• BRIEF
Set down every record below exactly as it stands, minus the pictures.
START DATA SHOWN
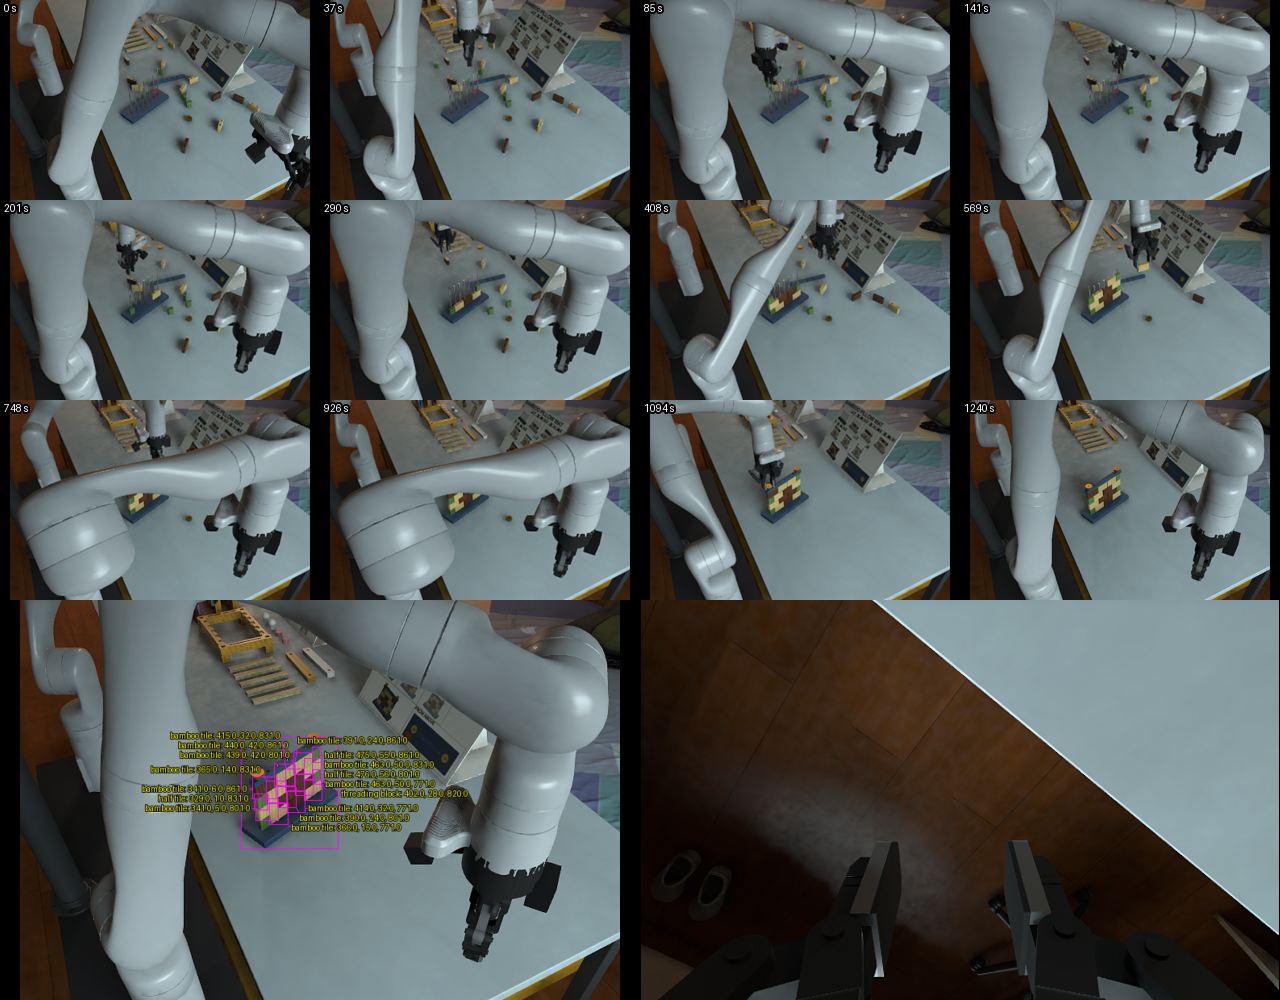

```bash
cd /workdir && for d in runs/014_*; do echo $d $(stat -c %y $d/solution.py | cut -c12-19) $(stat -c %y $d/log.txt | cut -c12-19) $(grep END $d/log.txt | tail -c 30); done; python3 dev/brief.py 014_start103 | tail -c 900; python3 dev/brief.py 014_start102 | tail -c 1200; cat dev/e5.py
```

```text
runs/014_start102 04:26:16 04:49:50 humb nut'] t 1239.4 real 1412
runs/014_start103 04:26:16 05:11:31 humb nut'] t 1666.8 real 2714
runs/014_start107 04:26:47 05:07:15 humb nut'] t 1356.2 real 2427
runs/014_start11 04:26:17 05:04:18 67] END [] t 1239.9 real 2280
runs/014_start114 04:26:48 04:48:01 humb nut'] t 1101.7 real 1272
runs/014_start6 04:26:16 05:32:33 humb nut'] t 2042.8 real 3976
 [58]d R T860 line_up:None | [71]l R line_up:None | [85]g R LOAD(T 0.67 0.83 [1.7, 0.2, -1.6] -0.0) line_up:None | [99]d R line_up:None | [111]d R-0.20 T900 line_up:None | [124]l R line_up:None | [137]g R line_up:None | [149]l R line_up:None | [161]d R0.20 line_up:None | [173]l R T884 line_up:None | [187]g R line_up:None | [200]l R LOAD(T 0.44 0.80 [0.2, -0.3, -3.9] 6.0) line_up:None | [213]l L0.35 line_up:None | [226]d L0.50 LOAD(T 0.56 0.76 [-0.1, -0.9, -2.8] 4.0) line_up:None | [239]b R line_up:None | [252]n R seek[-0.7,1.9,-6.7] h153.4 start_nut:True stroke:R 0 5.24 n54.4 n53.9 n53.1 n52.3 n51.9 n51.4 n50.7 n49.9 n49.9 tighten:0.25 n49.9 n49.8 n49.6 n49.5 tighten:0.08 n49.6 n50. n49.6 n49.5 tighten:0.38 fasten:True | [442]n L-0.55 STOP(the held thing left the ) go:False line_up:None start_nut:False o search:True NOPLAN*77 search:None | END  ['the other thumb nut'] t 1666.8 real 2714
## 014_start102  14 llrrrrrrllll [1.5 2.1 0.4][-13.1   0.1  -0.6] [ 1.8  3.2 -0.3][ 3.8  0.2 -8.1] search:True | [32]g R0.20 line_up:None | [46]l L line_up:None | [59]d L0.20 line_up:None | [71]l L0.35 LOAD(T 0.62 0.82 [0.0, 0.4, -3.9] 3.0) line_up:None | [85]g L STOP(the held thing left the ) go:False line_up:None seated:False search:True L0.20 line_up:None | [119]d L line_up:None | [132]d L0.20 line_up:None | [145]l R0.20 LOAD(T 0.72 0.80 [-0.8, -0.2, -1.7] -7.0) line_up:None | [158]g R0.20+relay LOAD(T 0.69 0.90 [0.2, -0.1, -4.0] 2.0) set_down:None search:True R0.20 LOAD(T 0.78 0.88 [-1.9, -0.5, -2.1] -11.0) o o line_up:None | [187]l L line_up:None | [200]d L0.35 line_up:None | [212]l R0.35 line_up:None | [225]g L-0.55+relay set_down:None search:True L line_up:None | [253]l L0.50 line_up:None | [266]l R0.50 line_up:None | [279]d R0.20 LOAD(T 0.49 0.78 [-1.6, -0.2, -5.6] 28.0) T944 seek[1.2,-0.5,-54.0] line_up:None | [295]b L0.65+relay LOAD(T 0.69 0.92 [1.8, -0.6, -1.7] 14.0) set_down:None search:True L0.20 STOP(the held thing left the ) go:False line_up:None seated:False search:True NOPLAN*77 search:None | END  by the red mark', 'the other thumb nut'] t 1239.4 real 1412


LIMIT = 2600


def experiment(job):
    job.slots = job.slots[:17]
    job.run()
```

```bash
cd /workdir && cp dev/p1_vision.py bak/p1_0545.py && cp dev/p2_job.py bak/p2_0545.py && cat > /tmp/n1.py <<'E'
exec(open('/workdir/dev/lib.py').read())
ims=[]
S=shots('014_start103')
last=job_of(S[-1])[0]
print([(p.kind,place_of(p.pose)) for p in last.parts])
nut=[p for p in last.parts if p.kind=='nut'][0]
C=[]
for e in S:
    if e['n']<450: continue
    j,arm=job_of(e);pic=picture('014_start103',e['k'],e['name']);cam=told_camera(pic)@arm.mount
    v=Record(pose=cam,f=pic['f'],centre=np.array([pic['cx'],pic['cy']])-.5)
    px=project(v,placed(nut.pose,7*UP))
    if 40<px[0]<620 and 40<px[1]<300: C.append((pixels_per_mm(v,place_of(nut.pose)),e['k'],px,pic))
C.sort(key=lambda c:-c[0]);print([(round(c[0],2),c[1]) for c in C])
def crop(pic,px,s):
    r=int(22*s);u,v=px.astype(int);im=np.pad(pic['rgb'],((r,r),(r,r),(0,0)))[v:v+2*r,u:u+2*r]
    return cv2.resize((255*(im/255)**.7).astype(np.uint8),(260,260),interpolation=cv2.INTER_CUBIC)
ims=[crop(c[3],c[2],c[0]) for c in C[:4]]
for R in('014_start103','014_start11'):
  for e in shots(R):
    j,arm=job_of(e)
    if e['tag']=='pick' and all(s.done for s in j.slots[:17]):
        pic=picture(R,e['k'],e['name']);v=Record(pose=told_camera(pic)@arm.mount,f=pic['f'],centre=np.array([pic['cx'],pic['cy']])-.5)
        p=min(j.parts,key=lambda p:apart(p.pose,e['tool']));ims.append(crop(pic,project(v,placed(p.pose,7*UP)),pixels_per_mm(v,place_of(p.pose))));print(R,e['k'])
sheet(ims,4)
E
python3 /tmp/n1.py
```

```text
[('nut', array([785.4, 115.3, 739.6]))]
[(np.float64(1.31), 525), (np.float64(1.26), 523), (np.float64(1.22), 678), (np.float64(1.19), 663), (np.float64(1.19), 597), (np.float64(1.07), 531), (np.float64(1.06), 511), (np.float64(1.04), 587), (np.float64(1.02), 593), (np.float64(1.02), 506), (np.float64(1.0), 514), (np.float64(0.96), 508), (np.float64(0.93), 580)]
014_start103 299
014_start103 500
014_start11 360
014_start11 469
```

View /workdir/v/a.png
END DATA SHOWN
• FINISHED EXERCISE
```bash
cd /workdir && for d in runs/014_*; do echo $d $(stat -c %y $d/solution.py | cut -c12-19) $(stat -c %y $d/log.txt | cut -c12-19) $(grep END $d/log.txt | tail -c 30); done; python3 dev/brief.py 014_start103 | tail -c 900; python3 dev/brief.py 014_start102 | tail -c 1200; cat dev/e5.py
```

```text
runs/014_start102 04:26:16 04:49:50 humb nut'] t 1239.4 real 1412
runs/014_start103 04:26:16 05:11:31 humb nut'] t 1666.8 real 2714
runs/014_start107 04:26:47 05:07:15 humb nut'] t 1356.2 real 2427
runs/014_start11 04:26:17 05:04:18 67] END [] t 1239.9 real 2280
runs/014_start114 04:26:48 04:48:01 humb nut'] t 1101.7 real 1272
runs/014_start6 04:26:16 05:32:33 humb nut'] t 2042.8 real 3976
 [58]d R T860 line_up:None | [71]l R line_up:None | [85]g R LOAD(T 0.67 0.83 [1.7, 0.2, -1.6] -0.0) line_up:None | [99]d R line_up:None | [111]d R-0.20 T900 line_up:None | [124]l R line_up:None | [137]g R line_up:None | [149]l R line_up:None | [161]d R0.20 line_up:None | [173]l R T884 line_up:None | [187]g R line_up:None | [200]l R LOAD(T 0.44 0.80 [0.2, -0.3, -3.9] 6.0) line_up:None | [213]l L0.35 line_up:None | [226]d L0.50 LOAD(T 0.56 0.76 [-0.1, -0.9, -2.8] 4.0) line_up:None | [239]b R line_up:None | [252]n R seek[-0.7,1.9,-6.7] h153.4 start_nut:True stroke:R 0 5.24 n54.4 n53.9 n53.1 n52.3 n51.9 n51.4 n50.7 n49.9 n49.9 tighten:0.25 n49.9 n49.8 n49.6 n49.5 tighten:0.08 n49.6 n50. n49.6 n49.5 tighten:0.38 fasten:True | [442]n L-0.55 STOP(the held thing left the ) go:False line_up:None start_nut:False o search:True NOPLAN*77 search:None | END  ['the other thumb nut'] t 1666.8 real 2714
## 014_start102  14 llrrrrrrllll [1.5 2.1 0.4][-13.1   0.1  -0.6] [ 1.8  3.2 -0.3][ 3.8  0.2 -8.1] search:True | [32]g R0.20 line_up:None | [46]l L line_up:None | [59]d L0.20 line_up:None | [71]l L0.35 LOAD(T 0.62 0.82 [0.0, 0.4, -3.9] 3.0) line_up:None | [85]g L STOP(the held thing left the ) go:False line_up:None seated:False search:True L0.20 line_up:None | [119]d L line_up:None | [132]d L0.20 line_up:None | [145]l R0.20 LOAD(T 0.72 0.80 [-0.8, -0.2, -1.7] -7.0) line_up:None | [158]g R0.20+relay LOAD(T 0.69 0.90 [0.2, -0.1, -4.0] 2.0) set_down:None search:True R0.20 LOAD(T 0.78 0.88 [-1.9, -0.5, -2.1] -11.0) o o line_up:None | [187]l L line_up:None | [200]d L0.35 line_up:None | [212]l R0.35 line_up:None | [225]g L-0.55+relay set_down:None search:True L line_up:None | [253]l L0.50 line_up:None | [266]l R0.50 line_up:None | [279]d R0.20 LOAD(T 0.49 0.78 [-1.6, -0.2, -5.6] 28.0) T944 seek[1.2,-0.5,-54.0] line_up:None | [295]b L0.65+relay LOAD(T 0.69 0.92 [1.8, -0.6, -1.7] 14.0) set_down:None search:True L0.20 STOP(the held thing left the ) go:False line_up:None seated:False search:True NOPLAN*77 search:None | END  by the red mark', 'the other thumb nut'] t 1239.4 real 1412


LIMIT = 2600


def experiment(job):
    job.slots = job.slots[:17]
    job.run()
```

```bash
cd /workdir && cp dev/p1_vision.py bak/p1_0545.py && cp dev/p2_job.py bak/p2_0545.py && cat > /tmp/n1.py <<'E'
exec(open('/workdir/dev/lib.py').read())
ims=[]
S=shots('014_start103')
last=job_of(S[-1])[0]
print([(p.kind,place_of(p.pose)) for p in last.parts])
nut=[p for p in last.parts if p.kind=='nut'][0]
C=[]
for e in S:
    if e['n']<450: continue
    j,arm=job_of(e);pic=picture('014_start103',e['k'],e['name']);cam=told_camera(pic)@arm.mount
    v=Record(pose=cam,f=pic['f'],centre=np.array([pic['cx'],pic['cy']])-.5)
    px=project(v,placed(nut.pose,7*UP))
    if 40<px[0]<620 and 40<px[1]<300: C.append((pixels_per_mm(v,place_of(nut.pose)),e['k'],px,pic))
C.sort(key=lambda c:-c[0]);print([(round(c[0],2),c[1]) for c in C])
def crop(pic,px,s):
    r=int(22*s);u,v=px.astype(int);im=np.pad(pic['rgb'],((r,r),(r,r),(0,0)))[v:v+2*r,u:u+2*r]
    return cv2.resize((255*(im/255)**.7).astype(np.uint8),(260,260),interpolation=cv2.INTER_CUBIC)
ims=[crop(c[3],c[2],c[0]) for c in C[:4]]
for R in('014_start103','014_start11'):
  for e in shots(R):
    j,arm=job_of(e)
    if e['tag']=='pick' and all(s.done for s in j.slots[:17]):
        pic=picture(R,e['k'],e['name']);v=Record(pose=told_camera(pic)@arm.mount,f=pic['f'],centre=np.array([pic['cx'],pic['cy']])-.5)
        p=min(j.parts,key=lambda p:apart(p.pose,e['tool']));ims.append(crop(pic,project(v,placed(p.pose,7*UP)),pixels_per_mm(v,place_of(p.pose))));print(R,e['k'])
sheet(ims,4)
E
python3 /tmp/n1.py
```

```text
[('nut', array([785.4, 115.3, 739.6]))]
[(np.float64(1.31), 525), (np.float64(1.26), 523), (np.float64(1.22), 678), (np.float64(1.19), 663), (np.float64(1.19), 597), (np.float64(1.07), 531), (np.float64(1.06), 511), (np.float64(1.04), 587), (np.float64(1.02), 593), (np.float64(1.02), 506), (np.float64(1.0), 514), (np.float64(0.96), 508), (np.float64(0.93), 580)]
014_start103 299
014_start103 500
014_start11 360
014_start11 469
```

View /workdir/v/a.png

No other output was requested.